[SCL] XML syntax for CL
pat hayes
phayes at ai.uwf.edu
Thu May 8 18:01:04 CDT 2003
Guys, we have too many cooks stirring pots.
At a telecon a few weeks ago, Tamel agreed to make a draft XML syntax
for CL proposal. I thought it was understood that he would take
Chris M's DTD as a starting point, and maybe he did, or maybe that
idea got lost, Im not sure.
In the meantime, Tamel has produced a document
http://philebus.tamu.edu/pipermail/scl/2003-April/000125.html
and nobody is paying it any attention. Well, someone is:
http://www.altheim.com/specs/xcl/1.0/
Many thanks, Murray.
Clearly there is more than one way to use XML to give a syntax.
Before we get down to details of bugs and fixes, can we discuss the
overall best way to do it? I have to say, I don't much like either of
the ones we have at the present but lets at least all talk to one
another about what we are all doing. For a start, could each of you,
Chris M . and Tamel, and Murray if you have time, look at what the
others have done and maybe mutually critique, or at least comment?
Bearing in mind that we have to actually get to a consensus
eventually, of course.
Many thanks to everyone for all the work, but we need to coordinate.
Unfortunately (?) this is one area where I do not feel competent to
adjudicate between rival criteria for adequacy.
Like most other XML syntaxes I have been obliged to deal with, these
proposals seem to me to be so ugly, long-winded,
information-deficient, unreadable and virtually impossible to use
that it is hard to believe that anyone would seriously suggest using
them for any purpose.
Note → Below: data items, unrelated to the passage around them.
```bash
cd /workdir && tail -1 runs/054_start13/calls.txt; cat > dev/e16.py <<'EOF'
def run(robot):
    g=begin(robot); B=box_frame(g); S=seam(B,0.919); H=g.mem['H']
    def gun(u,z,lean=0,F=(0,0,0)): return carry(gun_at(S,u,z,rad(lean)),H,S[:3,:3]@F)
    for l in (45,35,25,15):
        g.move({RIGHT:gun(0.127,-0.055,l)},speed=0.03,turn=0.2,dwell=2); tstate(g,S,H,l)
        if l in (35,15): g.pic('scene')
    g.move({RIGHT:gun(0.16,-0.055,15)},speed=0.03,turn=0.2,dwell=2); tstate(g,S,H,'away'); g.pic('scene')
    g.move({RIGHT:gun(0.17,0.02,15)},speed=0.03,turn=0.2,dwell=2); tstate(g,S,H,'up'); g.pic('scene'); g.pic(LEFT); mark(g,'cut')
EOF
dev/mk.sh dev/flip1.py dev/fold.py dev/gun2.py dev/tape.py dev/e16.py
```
Maybe I'm just missing the point of XML, but I
wish someone would tell me what the point is supposed to be. The
example used by Tamel uses 61 characters in a reasonable logical
notation, which becomes approximately 400 characters in the bare XML
rendering, and would expand to something closer to 800 characters
when embedded in a fully decorated XML document with all its
surrounding scaffolding, canonical identifiers and so on. The
information density has decreased by about 1.3 orders of magnitude
and the document has become unreadable and harder to parse. Can
anyone tell me what has been gained by this transformation?
But no doubt I should avoid such complaining, as I have found that it
is not productive when talking to XML enthusiasts.
Perhaps more to the point, however, is the need for us to take
seriously the potential need to interact with the RDF style of using
XML. Consider an OWL ontology encoded as an OWL-RDF graph written in
RDF/XML.
http://www.w3.org/2001/sw/WebOnt/ , see particularly
http://www.w3.org/TR/owl-semantics/
The ontology itself has a natural translation into CL (similar to the
one in http://www.coginst.uwf.edu/~phayes/OWL2LBASE.html , though it
could be done slightly differently). If we were to do that
translation, then write the CL in XML, what, if any, relationship
might there be between that piece of XML and the OWL/RDF/XML (see
http://www.w3.org/TR/rdf-syntax-grammar/) ?
Can anyone make a telecon next Tuesday?